So, on this occasion, thumbs up for videos from me. Yes, me.

Category: Content Strategy Technical Communication

About Mark Baker

I am an aspiring novelist and former technical writer and content strategist. On the technical side, I am the author of Every Page is Page One: Topic-based Writing for Technical Communication and the Web and Structured Writing: Rhetoric and Process. I blog at everypageispageone.com and tweet as @mbakeranalecta.

15 thoughts on “Videos Help Fill in the Gaps

  1. Prasanna

    I agree Mark, information in two modalities can help absorb information better. Do you think it also helps more where the user is not familiar with the interface?

    Reply
    1. Mark Baker Post author

      Hi Prasanna. Thanks for the comment. You ask a good question, but I think the answer is that it depends. Too much information can overwhelm a novice. Sometimes less is more when dealing with new users. And it depends also on what you mean by unfamiliar with the interface.

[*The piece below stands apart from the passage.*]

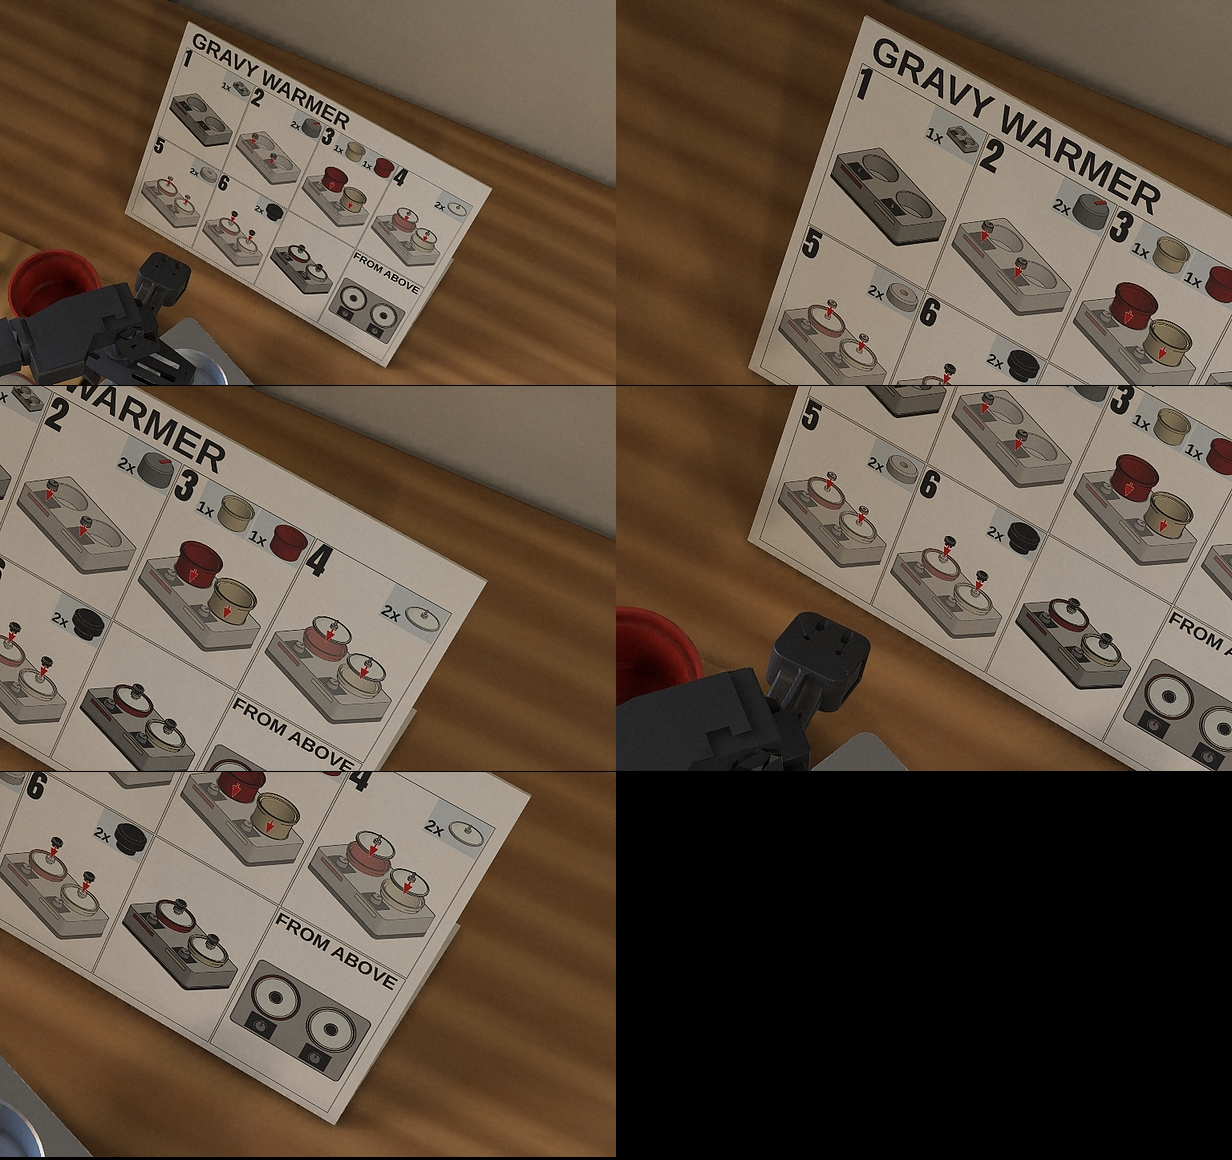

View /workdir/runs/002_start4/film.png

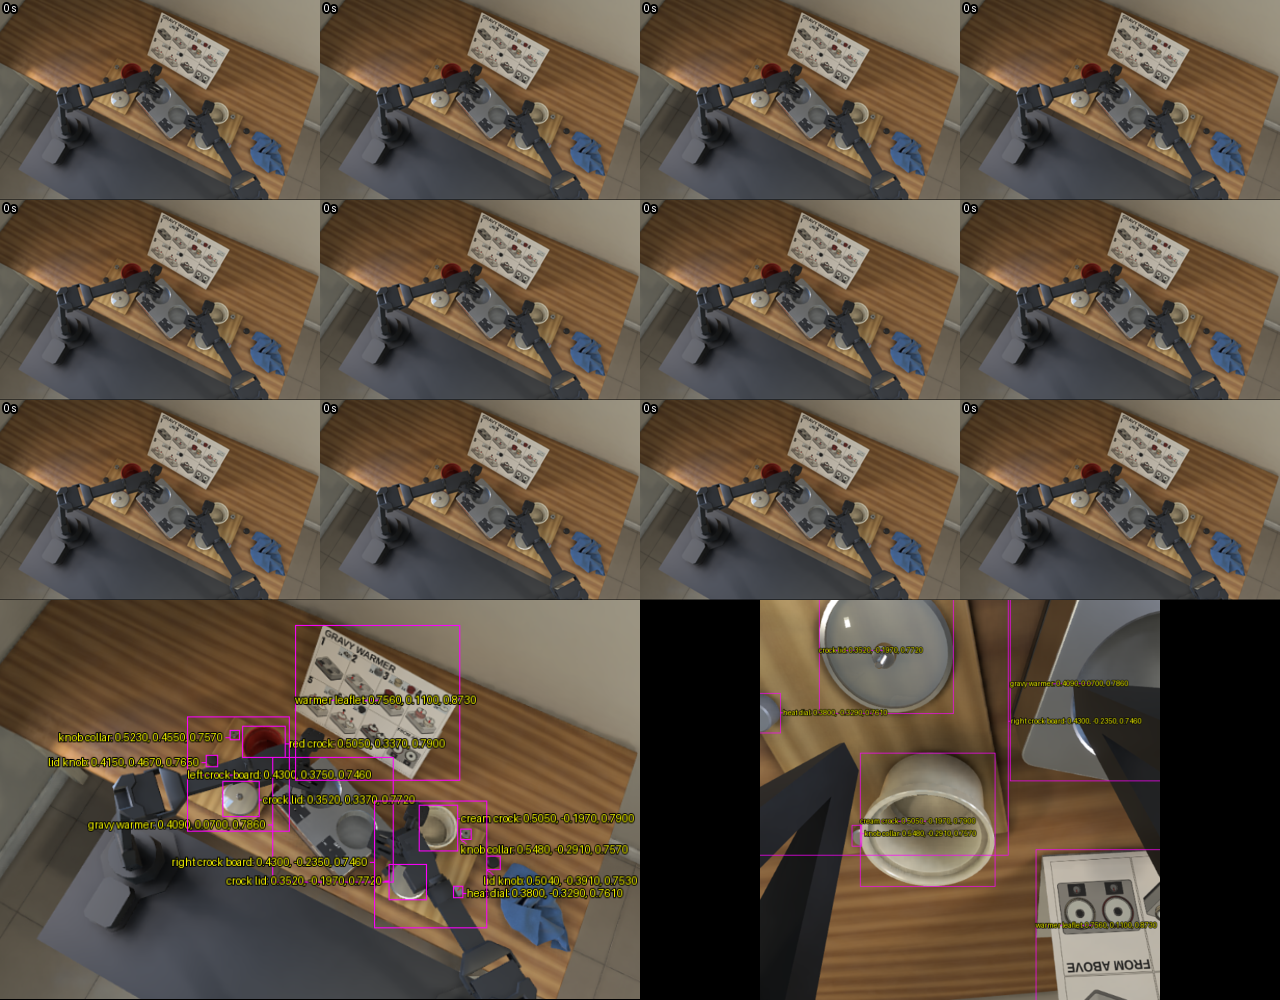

There are a handful of interface conventions that are used for the vast majority of devices today. If the user is not familiar with those, chances are they won’t be able to find or run your video.

      If you are talking simply about a particular interface product within those conventions, then I don’t think that that is a major factor. In my case, it was not unfamiliarity with the interfaces that made me turn to video, but a lack of confidence about the task. I think confidence is probably the number one determinant of help seeking behavior. Unfortunately, it is not easy to anticipate the user’s level of confidence.

      Reply
      1. Prasanna

        Hi Mark,
        I agree that the basic interface elements may not be that different. By unfamiliar interface I meant the layout of menus, panes, etc. Or, say when the interface is completely overhauled.
        The text here may provide just adequate information. However, determining the location of these elements will take a bit more effort compared to getting the same information from a visual that informs and orients the user at the same time.
        I am thinking video cuts the step of constructing the imagery from the user initiates the action.
        And as you say, seeing it in action gives the user that confidence that whatever the author is saying actually works, and I won’t break anything :).

        Reply
  2. Kai

    I think videos work so well in cases like this, because they’re the next best thing to the #1 all-time-favourite format of user assistance: Asking the guy/gal over at the next desk who knows.

    That said, I think videos have drawbacks over and beyond the difficult skipping and skimming: They require much more bandwidth than HTML (or PDF). They require much higher language sufficiency than reading (or pasting into machine translation). They require a setup where you can actually turn up the volume.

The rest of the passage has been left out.